Your question is based on a wrong assumption, namely that fast reviews mean reject. I myself have accepted reviews and finished the review a day later with an accept recommendation. This was because I happened to have time that day. As a reviewer, you cannot spend an inordinate amount of time on a review. In Computer Science, if I am familiar with the subject, I can usually finish a review in a few hours. I usually wait for a night and a final second look before I submit a review. If I am not that familiar with the area, then of course it takes longer. I am not holding myself up as a good example, but just to assure you that a positive review might be done within five days based on my own experience.

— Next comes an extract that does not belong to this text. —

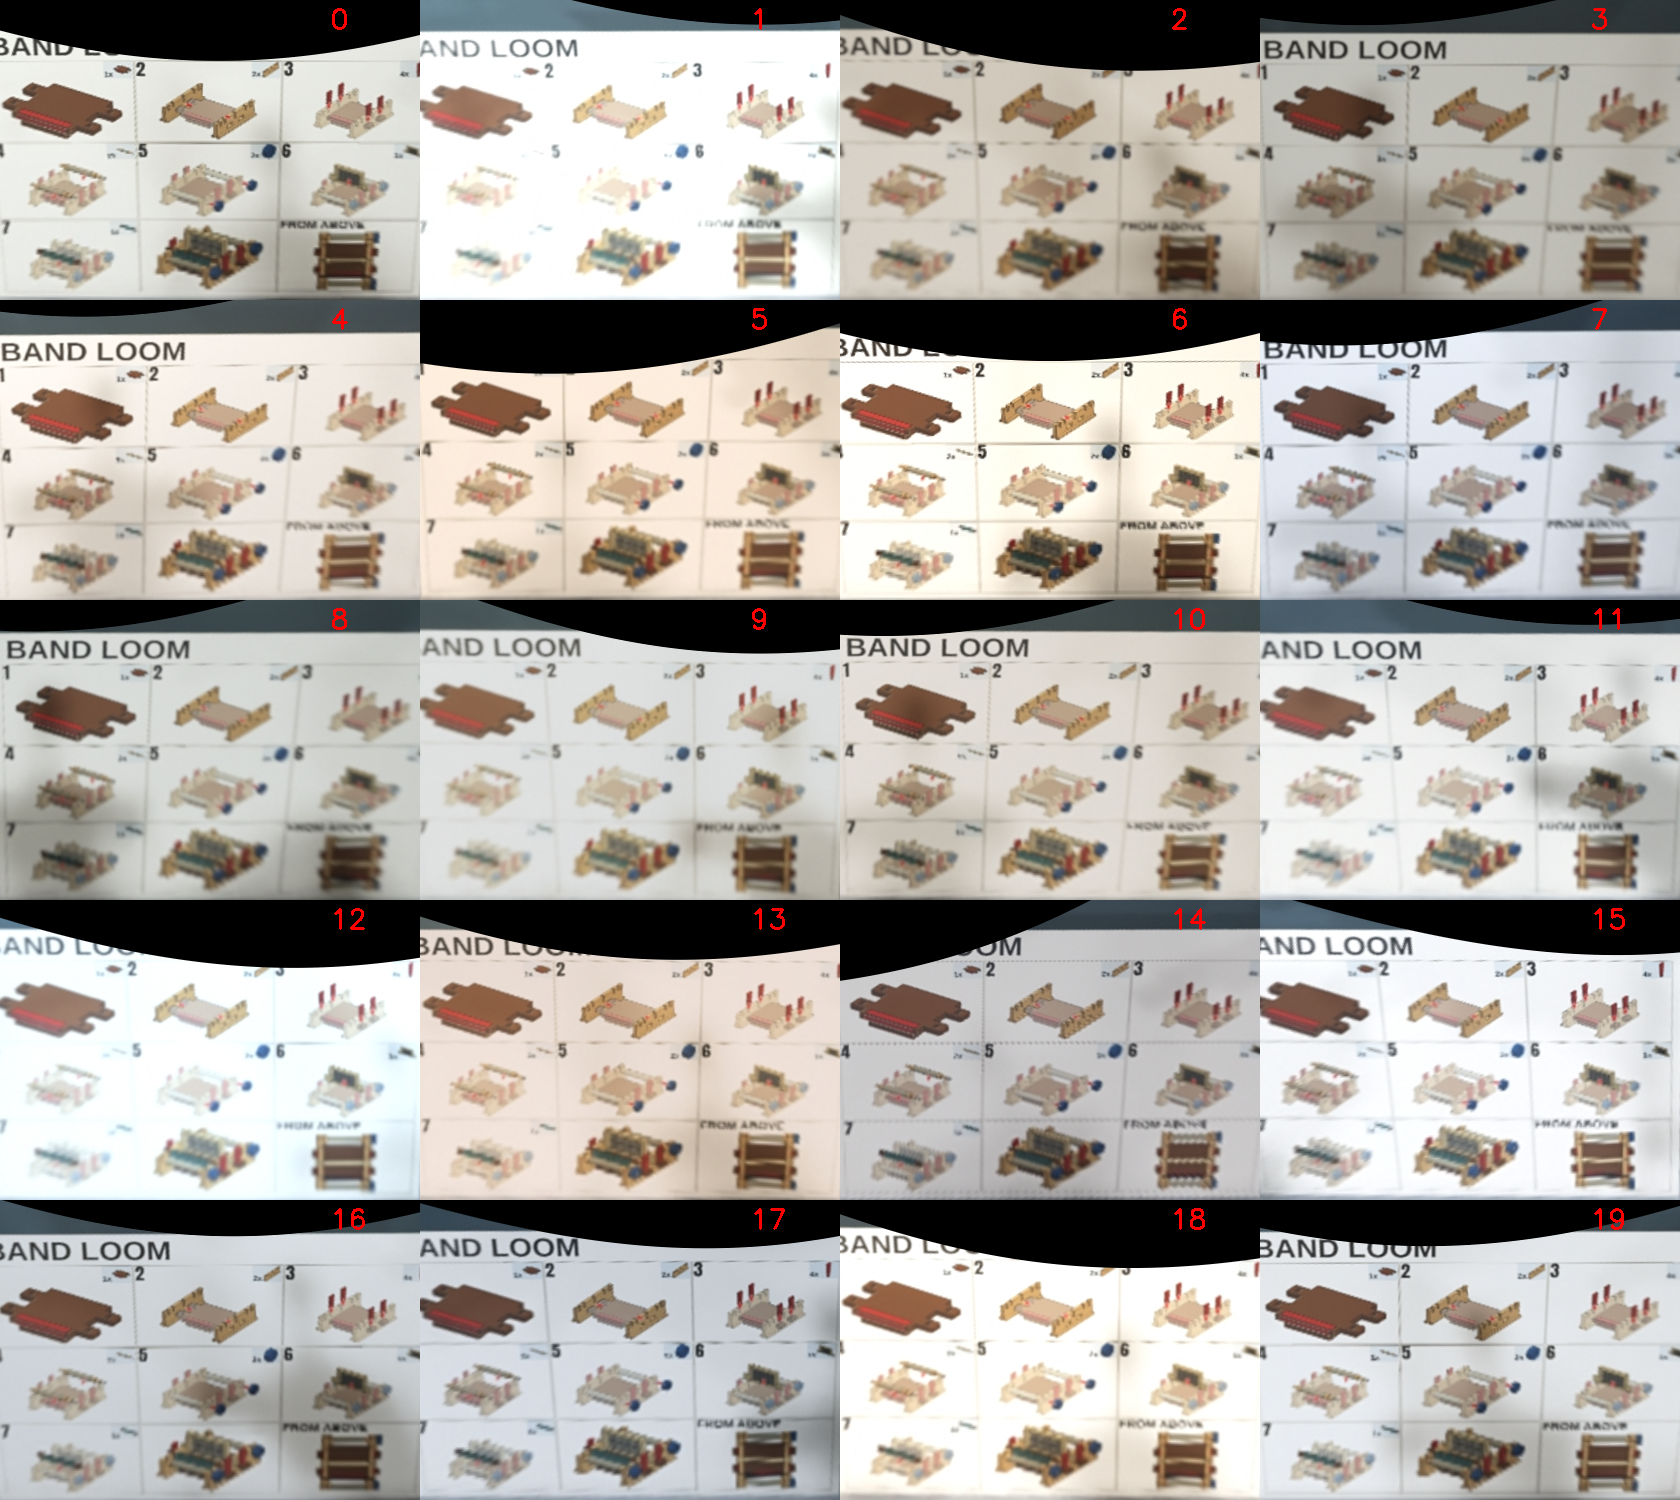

If your field is Mathematics and you write in the typical terse style, then reviews are just bound to take longer, because reading Mathematics papers involves much more work. But then, when I was still a working Mathematician, the (bitter and cynical) joke around my colleagues was that the average number of readers of a Mathematics paper was less than 1.0, including reviewers and editors. Even in this case, if the review request arrives to the reviewer who has time (or wants to procrastinate grading, ...) the reviewer might do all the work within a few days.
Finally, you also assume that a single negative review will sink your paper. Even at a very prestigious journal, where one negative review will usually lead to a reject, the editor reads the reviews, reads the self-assessment and comments to the editor (such as, "I think this is non-sense but I have not done Beginning of Life Biology for decades and am now working in Experimental Archeology of South New Zealand, maybe you confused me with my cousin"), and only after looking at all the input from the reviewers will the editor make a decision.